I’m excited about my journey moving forward. I hope it helps someone else.Jackie Helm, the Sureway Group
Helm is on her way to becoming what Safer strives for in its mission statement: an employed, law-abiding member of the community. In a field where just 7 percent of local welders are women, she is also a role model for others who want to pursue welding.
It’s easy to say that Jackie Helm is exceptional—her drive and positivity have helped her achieve her dreams. But people with criminal records shouldn’t have to be exceptional to get the supports and opportunities that will allow them to find stable jobs and housing. Our current system, unfortunately, demands nothing less.
“People say, ‘Why don’t they pull themselves up by their bootstraps?’ ” says Dickson, Safer’s CEO. “But you know, we’ve cut off the bootstraps. They don’t even have boots.”
Nobody can make it through this world barefoot. Reentry success begins in corrections, with organizations like Safer Foundation providing support through every phase of an individual’s return to the community. It’s also up to policymakers to change restrictive laws, and employers to look beyond criminal records and provide people with a fair chance at being hired. That’s what Helm says employers can do for people like her: “Give us a chance.”
It’s time that employers and social service organizations begin to meet people who have served prison sentences with what they need to start taking steps forward, away from the prison gates.
- Start supports before reentry. Helm started working with Safer Foundation staff while she was still in prison, and they have continued to support her every step of the way after her release on parole. Building a continuum of education and training that begins during incarceration and continues when people return home increases the likelihood of success.
- Link supports, education, and training. Helm was incarcerated as a young woman with limited employment skills and many personal difficulties, and spent ten years in an environment that inflicted new trauma and mental health challenges. Safer ensured she received support services to help her heal from the trauma she experienced both before and during incarceration. That prepared her to work effectively with Lincoln Tech, which ensured that when one training was closed to her there was another available.
- Eliminate corporate and policy barriers to employment. Many employers consider a criminal record to be an automatic disqualifier for job candidates. State and regulatory policies that limit or prohibit people from getting (or keeping) a job also create thousands of collateral consequences. Helm’s employers—UPS and Sureway—had policies that focused on the skills she could demonstrate rather than the mistakes she had made, and they were able to hire an exceptional employee.
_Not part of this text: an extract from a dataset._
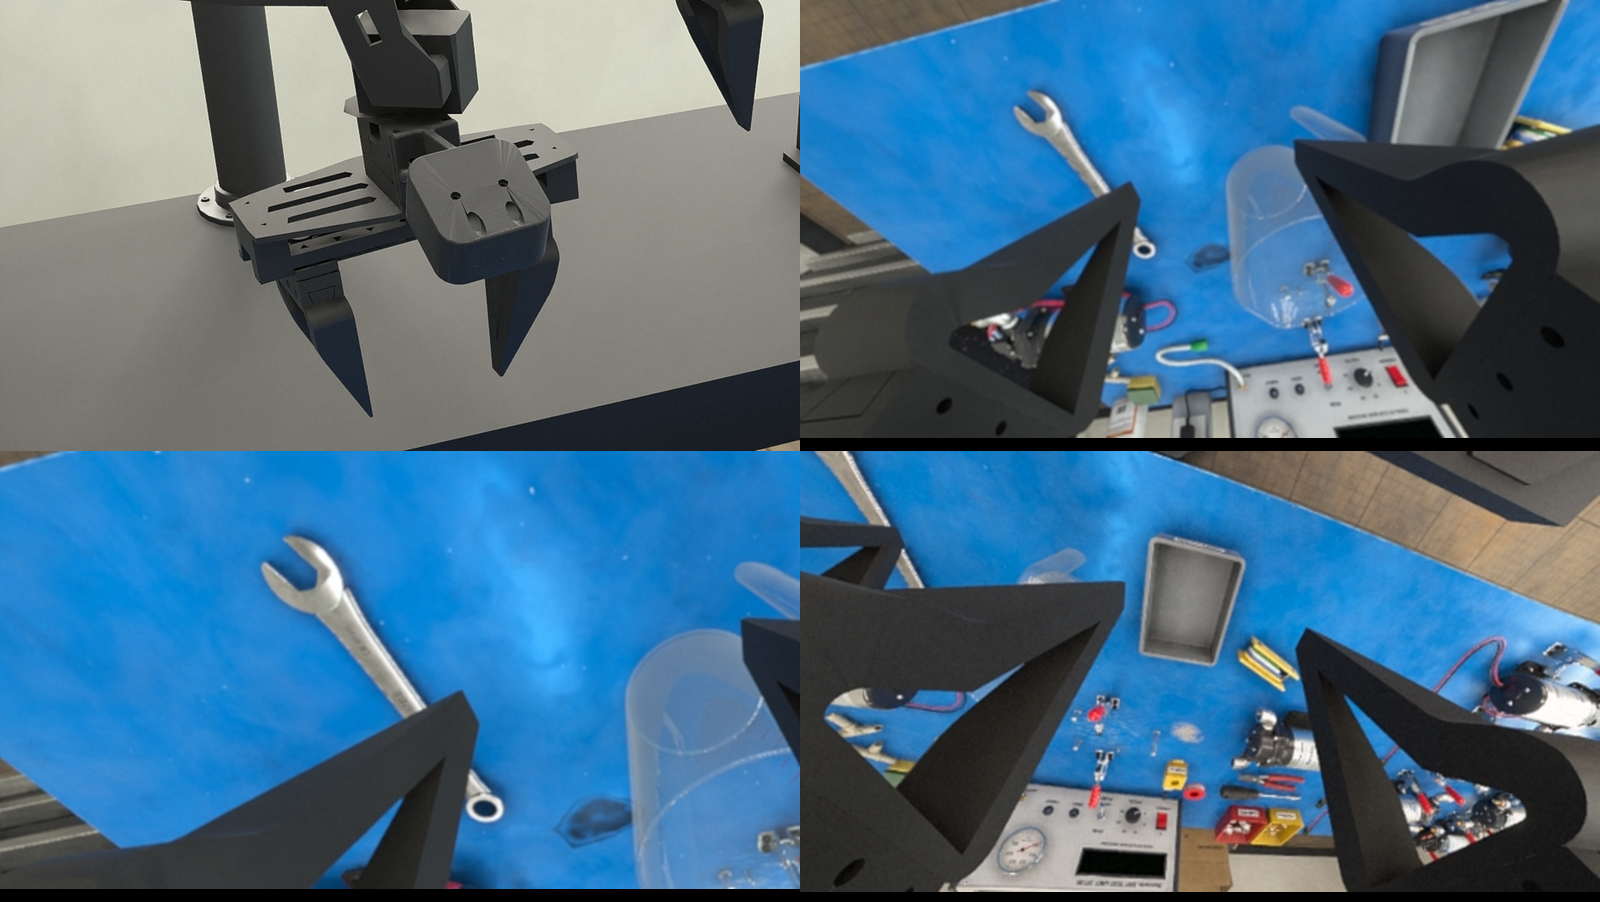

- Change the narrative about people with records. Helm has proven to be an excellent student and an excellent worker, but this runs counter to existing narratives about people with records—especially people of color—as risky employees and perpetual threats to community safety. We need to flip that narrative. People with records should be assessed, whether for work, housing, or rights of basic citizenship, based on the assumption that they can and will make a positive contribution to their communities.
- Remember the women. While men are the overwhelming majority of the people incarcerated, the incarceration rates for women are rising. But few programs recognize women’s unique needs in prison or in reentry. For example, recognizing the prevalence of trauma among women who are incarcerated requires more tailored forms of mental health treatment. As Helm noted, women are also too often left behind when it comes to training, opportunities, and services.